NDVI is quite sensitive to atmospheric effects, and time series of NDVI before atmospheric correction can be quite noisy if variations of aerosol atmospheric content are observed. At the time it was developed, it was not very frequent to access to data corrected for atmospheric effects. The situation has changed now, and we see much more users work with NDVI after atmospheric correction. But it also turns out NDVI has some drawbacks when used after atmospheric correction, with surface reflectances instead of TOA reflectance. The issue is that red band surface reflectances are much lower than the TOA reflectances.

As shown in the following Jupyter Notebook (my first one !), NDVI turns out to be very sensitive to noise when surface reflectances in the red are low. Because of the noise, the reflectances can be close or equal to zero, if not negative. In that case, the NDVI gets very close to 1 whatever the NIR reflectance. And I receive quite often complaints about NDVI outliers due to very low reflectances. The usual consequence is that these users question the quality of the atmospheric correction, and even the necessity to perform atmospheric correction. Of course, atmospheric correction can be criticised, it is difficult and will never be perfect, there will always be some residual noise due to aerosol estimation errors, incomplete cloud masking, errors in adjacency effect estimates… That’s why I think we should question the use of NDVI in its standard definition.
ACORVI
Anyway, there is a quite simple solution to solve the issue of red surface reflectances close to zero : just add a constant to the red band surface reflectance. This constant must be greater than the standard deviation of atmospheric correction noise. As this one is usually close to 0.01, the constant could be 0.05.
\( NDVI=\frac{\rho_s(NIR)-(\rho_s(RED)+0.05)}{\rho_s(NIR)+(\rho_s(RED)+0.05)} \)
With such a definition of NDVI, we can see that the new version of the plot we had shown above looks much better below.

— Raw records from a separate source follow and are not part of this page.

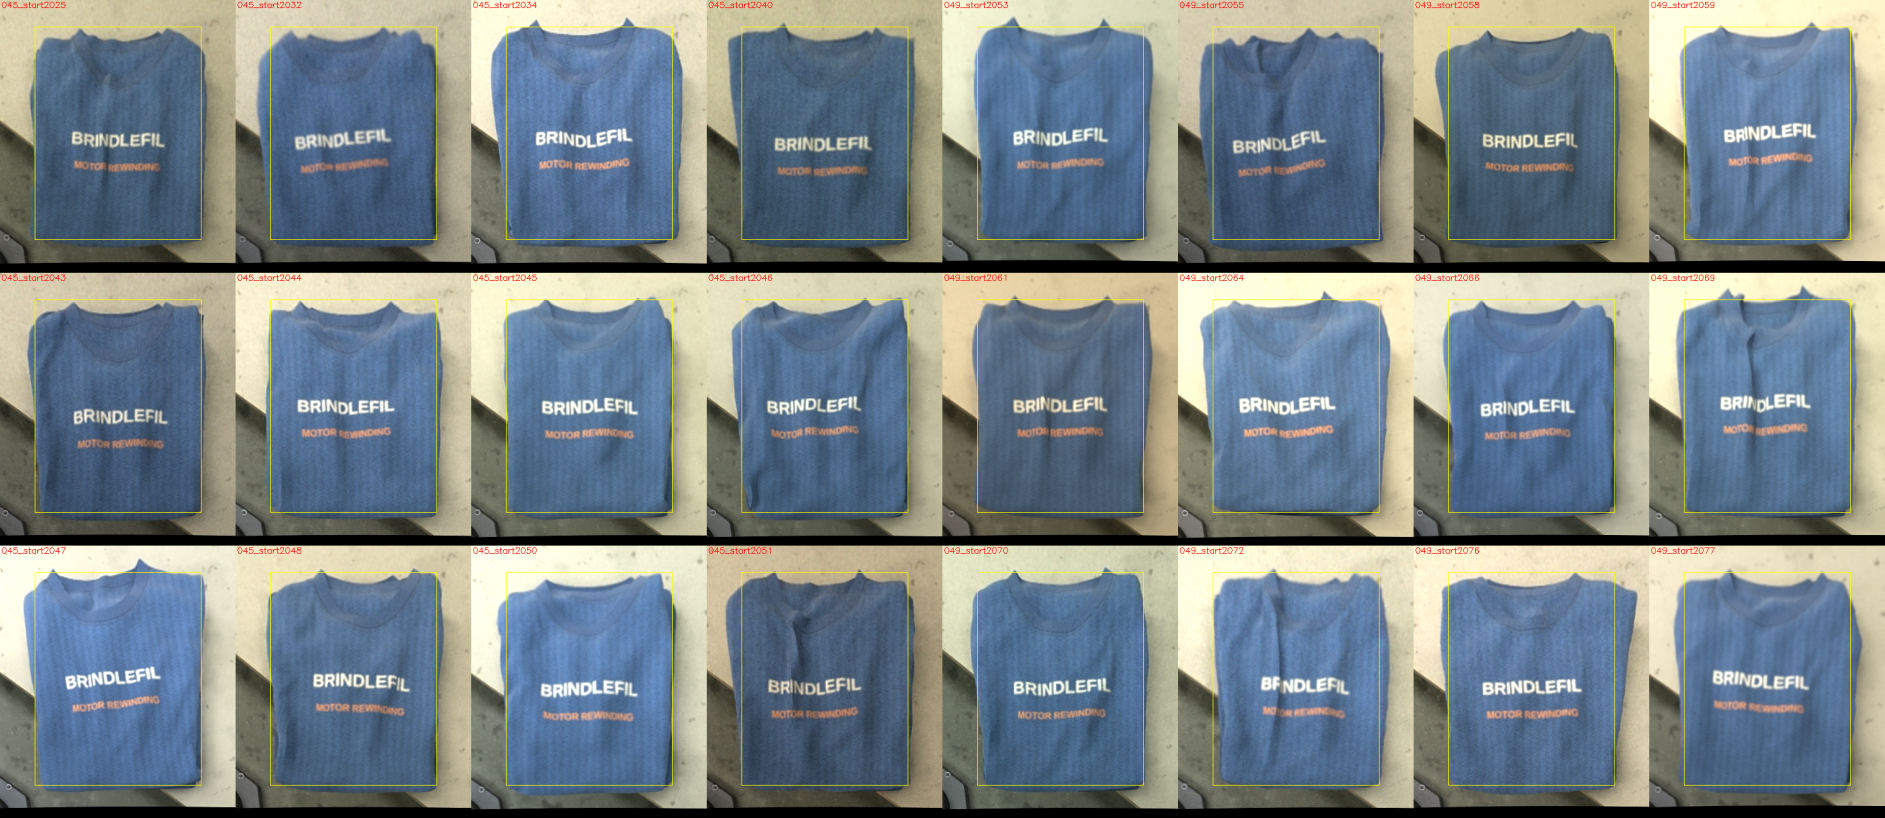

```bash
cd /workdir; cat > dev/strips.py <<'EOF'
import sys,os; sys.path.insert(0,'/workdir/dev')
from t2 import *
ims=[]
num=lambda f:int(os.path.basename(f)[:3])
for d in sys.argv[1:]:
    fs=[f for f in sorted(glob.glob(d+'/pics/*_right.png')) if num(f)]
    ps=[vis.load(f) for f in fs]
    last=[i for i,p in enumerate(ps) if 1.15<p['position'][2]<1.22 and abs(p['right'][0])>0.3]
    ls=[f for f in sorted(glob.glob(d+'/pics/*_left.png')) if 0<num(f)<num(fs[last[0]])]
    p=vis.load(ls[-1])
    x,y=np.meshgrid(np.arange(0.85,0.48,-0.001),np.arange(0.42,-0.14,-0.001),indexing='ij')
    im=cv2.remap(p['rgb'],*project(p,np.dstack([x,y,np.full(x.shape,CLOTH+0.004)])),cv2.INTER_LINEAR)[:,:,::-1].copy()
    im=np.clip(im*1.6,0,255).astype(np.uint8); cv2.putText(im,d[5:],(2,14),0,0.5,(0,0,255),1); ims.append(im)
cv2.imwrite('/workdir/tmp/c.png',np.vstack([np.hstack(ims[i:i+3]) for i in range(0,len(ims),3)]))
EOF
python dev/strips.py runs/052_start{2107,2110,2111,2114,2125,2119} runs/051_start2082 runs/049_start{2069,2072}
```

It is very probable that such a modified NDVI was already proposed in the litterature but I did not find it among the most famous ones (Bannary et al 1996), including the Atmospherically Resistant Vegetation Index (Kaufman et al, 1992). So maybe should I call this one the Atmospheric COrrection Resistant Vegetation Index (ACORVI)Now that I have defined my own vegetation index, I could retire happily ! I hope none of my neighbours in conferences remember that I used to say that defining a vegetation was really something of the past.
A colleague asked me what was the use of subtracting atmospheric effects if it was to add a constant afterwards. Well, atmospheric effects are variable with time, while the constant is… constant.
Conclusions
Let’s summarise:
- There is much more information in reflectances than in NDVI
- But if you still find NDVI convenient, and if you are using atmospherically corrected reflectances, you will have better results with the ACORVI index.
ESA and Nima Pahlevan from NASA do approve ACORVI 😉
References
- Rouse J.W., Haas R.H., Schell J.A., Deering D.W., 1973. Monitoring vegetation systems in the great plains with ERTS. Third ERTS Symposium, NASA SP-351. 1:309-317
- Tucker C.J., 1979. Red and photographic infrared linear combinations for monitoring vegetation. Remote Sens Environ 8:127-150
- Kaufman Y. J., Tanre D., 1992. Atmospherically Resistant Vegetation Index (ARVI) for EOS-MODIS, I.E.E.E. T geosci remote 30(2):261-270
- Bannari, A., Morin, D., Bonn, F., & Huete, A. R. (1995). A review of vegetation indices. Remote sensing reviews, 13(1-2), 95-120.
- See also this impressive database of remote sensing indexes : https://www.indexdatabase.de/
PS
I found the nice graphs on top of this post from this site, sponsored by Eumetsat :http://www.eumetrain.org/data/3/36/navmenu.php?page=1.0.0
Nima Pahlevan did not authorize me for the above photograph, I hope he doesn’t mind.